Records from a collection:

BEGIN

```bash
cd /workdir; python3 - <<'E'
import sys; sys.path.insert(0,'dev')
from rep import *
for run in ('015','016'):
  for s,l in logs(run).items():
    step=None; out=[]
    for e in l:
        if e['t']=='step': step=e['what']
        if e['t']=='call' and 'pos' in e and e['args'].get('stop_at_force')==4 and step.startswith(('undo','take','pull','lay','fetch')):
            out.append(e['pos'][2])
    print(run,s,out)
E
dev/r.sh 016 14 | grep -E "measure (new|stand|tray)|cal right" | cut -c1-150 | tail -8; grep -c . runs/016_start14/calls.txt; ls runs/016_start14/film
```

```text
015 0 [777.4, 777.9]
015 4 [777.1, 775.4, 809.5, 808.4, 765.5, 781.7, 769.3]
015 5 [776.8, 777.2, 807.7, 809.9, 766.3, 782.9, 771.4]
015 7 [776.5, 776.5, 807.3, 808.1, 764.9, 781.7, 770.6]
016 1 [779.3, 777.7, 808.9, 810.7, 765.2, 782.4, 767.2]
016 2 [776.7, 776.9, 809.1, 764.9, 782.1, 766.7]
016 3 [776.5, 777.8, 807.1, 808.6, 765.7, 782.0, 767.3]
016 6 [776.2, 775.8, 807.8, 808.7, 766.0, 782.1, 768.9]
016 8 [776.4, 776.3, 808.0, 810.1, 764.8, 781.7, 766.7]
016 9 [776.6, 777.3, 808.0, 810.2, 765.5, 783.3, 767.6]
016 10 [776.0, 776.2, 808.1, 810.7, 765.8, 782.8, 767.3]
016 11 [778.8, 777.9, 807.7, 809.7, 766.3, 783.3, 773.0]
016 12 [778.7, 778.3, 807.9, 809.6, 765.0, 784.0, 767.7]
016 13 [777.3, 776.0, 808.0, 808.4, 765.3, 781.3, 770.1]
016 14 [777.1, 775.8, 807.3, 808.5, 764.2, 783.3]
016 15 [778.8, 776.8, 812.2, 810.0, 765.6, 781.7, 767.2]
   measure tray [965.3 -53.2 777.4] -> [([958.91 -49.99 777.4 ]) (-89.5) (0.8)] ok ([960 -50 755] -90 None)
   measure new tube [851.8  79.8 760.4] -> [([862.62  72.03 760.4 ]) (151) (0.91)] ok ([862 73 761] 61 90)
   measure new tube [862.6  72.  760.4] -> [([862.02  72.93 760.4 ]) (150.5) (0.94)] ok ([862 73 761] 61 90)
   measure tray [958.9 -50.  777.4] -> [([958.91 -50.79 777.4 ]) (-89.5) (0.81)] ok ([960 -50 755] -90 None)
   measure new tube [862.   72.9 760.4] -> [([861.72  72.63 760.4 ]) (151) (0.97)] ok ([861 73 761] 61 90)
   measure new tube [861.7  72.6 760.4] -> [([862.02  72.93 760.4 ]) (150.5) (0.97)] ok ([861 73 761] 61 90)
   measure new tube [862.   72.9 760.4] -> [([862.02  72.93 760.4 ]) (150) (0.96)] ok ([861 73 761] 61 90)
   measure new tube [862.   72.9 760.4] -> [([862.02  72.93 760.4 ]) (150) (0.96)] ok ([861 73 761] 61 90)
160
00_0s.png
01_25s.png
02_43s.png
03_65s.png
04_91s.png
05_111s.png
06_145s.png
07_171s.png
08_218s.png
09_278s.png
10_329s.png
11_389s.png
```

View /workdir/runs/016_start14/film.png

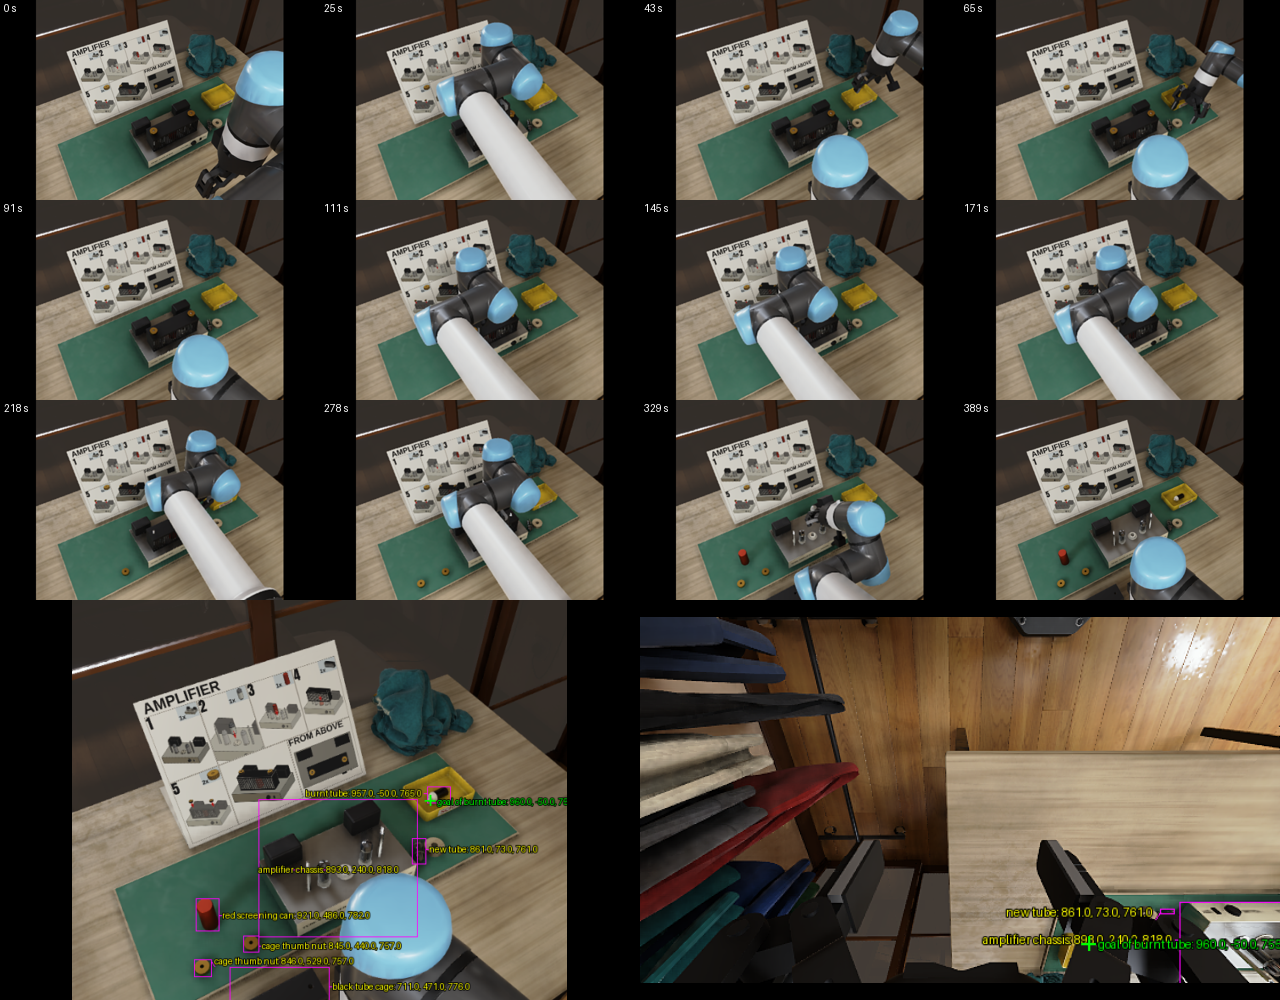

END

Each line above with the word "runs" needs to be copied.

dev/r.sh 016 14 | grep -E "measure (new|stand|tray)|cal right" | cut -c1-150 | tail -8; grep -c . runs/016_start14/calls.txt; ls runs/016_start14/film
View /workdir/runs/016_start14/film.png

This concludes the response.